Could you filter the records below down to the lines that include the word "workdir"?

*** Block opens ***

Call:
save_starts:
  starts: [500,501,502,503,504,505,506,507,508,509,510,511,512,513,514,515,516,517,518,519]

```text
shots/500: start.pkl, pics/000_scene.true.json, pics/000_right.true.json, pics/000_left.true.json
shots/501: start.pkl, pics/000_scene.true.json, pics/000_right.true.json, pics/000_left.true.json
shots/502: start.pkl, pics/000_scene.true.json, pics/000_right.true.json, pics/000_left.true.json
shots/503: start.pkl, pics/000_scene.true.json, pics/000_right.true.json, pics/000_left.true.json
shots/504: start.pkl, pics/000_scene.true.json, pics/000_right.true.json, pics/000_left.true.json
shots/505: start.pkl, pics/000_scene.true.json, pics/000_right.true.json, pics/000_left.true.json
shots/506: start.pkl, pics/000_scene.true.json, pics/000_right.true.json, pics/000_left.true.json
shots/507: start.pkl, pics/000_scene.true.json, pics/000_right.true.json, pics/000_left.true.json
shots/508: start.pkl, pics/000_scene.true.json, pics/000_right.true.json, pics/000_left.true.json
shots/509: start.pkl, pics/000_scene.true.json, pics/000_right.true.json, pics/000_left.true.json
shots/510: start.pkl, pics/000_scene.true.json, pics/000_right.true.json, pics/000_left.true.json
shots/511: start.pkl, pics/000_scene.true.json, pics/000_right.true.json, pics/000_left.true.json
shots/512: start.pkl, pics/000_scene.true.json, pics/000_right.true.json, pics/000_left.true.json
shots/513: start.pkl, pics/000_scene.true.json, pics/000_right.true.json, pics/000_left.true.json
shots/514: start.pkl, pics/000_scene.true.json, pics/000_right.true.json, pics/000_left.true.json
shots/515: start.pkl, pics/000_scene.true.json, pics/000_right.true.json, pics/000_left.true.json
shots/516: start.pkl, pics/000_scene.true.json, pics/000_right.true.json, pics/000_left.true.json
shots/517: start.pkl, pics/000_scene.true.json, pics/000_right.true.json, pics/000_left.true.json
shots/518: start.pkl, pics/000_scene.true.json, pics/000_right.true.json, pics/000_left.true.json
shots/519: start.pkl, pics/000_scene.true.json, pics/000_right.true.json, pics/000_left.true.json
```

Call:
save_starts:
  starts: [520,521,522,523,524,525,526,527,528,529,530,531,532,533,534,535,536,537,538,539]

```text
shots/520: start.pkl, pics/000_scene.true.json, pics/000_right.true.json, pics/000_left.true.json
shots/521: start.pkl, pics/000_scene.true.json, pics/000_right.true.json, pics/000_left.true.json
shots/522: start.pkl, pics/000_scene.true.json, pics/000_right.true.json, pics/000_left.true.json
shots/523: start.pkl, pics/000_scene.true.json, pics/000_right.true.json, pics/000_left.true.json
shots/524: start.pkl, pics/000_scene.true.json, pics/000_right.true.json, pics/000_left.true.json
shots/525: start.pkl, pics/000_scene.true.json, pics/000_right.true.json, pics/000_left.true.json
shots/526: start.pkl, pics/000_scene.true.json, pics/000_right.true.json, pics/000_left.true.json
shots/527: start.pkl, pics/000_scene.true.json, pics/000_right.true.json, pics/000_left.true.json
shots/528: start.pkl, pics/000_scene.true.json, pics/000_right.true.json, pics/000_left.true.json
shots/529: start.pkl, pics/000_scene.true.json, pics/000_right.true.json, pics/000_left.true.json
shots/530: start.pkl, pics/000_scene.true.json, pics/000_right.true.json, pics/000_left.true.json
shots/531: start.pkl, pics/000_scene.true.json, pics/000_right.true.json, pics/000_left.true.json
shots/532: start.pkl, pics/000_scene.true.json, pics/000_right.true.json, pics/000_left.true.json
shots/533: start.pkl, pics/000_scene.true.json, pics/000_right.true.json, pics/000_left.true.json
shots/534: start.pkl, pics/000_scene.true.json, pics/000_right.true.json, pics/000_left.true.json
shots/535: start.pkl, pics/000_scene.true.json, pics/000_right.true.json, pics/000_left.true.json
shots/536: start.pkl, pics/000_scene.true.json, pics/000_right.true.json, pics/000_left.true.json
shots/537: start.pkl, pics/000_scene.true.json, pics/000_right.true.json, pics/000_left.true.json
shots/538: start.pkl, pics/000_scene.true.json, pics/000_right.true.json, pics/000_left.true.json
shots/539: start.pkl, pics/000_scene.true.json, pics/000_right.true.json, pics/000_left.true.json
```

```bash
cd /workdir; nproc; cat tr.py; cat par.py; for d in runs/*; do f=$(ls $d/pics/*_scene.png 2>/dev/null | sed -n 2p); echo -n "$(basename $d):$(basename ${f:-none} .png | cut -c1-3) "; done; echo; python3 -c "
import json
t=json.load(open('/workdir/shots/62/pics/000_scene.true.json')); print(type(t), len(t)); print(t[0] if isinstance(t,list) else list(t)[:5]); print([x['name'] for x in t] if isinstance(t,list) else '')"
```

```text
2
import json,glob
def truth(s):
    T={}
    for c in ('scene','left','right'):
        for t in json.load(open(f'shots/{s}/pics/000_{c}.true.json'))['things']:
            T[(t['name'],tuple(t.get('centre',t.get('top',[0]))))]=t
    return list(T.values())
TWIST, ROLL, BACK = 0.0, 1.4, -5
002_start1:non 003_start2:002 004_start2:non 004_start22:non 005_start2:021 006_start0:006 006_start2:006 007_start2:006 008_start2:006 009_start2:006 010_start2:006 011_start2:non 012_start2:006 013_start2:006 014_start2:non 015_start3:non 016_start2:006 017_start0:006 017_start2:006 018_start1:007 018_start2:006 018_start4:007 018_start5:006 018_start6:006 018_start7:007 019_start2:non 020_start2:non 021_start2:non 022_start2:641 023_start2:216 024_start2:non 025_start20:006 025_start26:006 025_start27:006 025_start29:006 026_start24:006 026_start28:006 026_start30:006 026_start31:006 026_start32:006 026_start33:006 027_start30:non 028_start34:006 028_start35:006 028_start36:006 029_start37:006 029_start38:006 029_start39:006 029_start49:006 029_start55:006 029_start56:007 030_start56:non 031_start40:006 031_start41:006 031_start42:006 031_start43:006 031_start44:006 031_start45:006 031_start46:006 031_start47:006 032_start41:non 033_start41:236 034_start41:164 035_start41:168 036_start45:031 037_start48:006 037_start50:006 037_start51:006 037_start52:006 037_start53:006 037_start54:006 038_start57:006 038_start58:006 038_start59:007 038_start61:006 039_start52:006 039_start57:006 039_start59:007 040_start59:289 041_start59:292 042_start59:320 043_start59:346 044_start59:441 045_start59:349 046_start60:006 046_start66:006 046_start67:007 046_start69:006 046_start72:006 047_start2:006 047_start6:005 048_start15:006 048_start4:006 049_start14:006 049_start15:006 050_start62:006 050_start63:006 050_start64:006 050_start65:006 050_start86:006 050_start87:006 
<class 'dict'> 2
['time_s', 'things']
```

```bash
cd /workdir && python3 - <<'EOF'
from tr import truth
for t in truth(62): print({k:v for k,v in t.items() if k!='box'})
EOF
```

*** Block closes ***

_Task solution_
cd /workdir; nproc; cat tr.py; cat par.py; for d in runs/*; do f=$(ls $d/pics/*_scene.png 2>/dev/null | sed -n 2p); echo -n "$(basename $d):$(basename ${f:-none} .png | cut -c1-3) "; done; echo; python3 -c "
t=json.load(open('/workdir/shots/62/pics/000_scene.true.json')); print(type(t), len(t)); print(t[0] if isinstance(t,list) else list(t)[:5]); print([x['name'] for x in t] if isinstance(t,list) else '')"
cd /workdir && python3 - <<'EOF'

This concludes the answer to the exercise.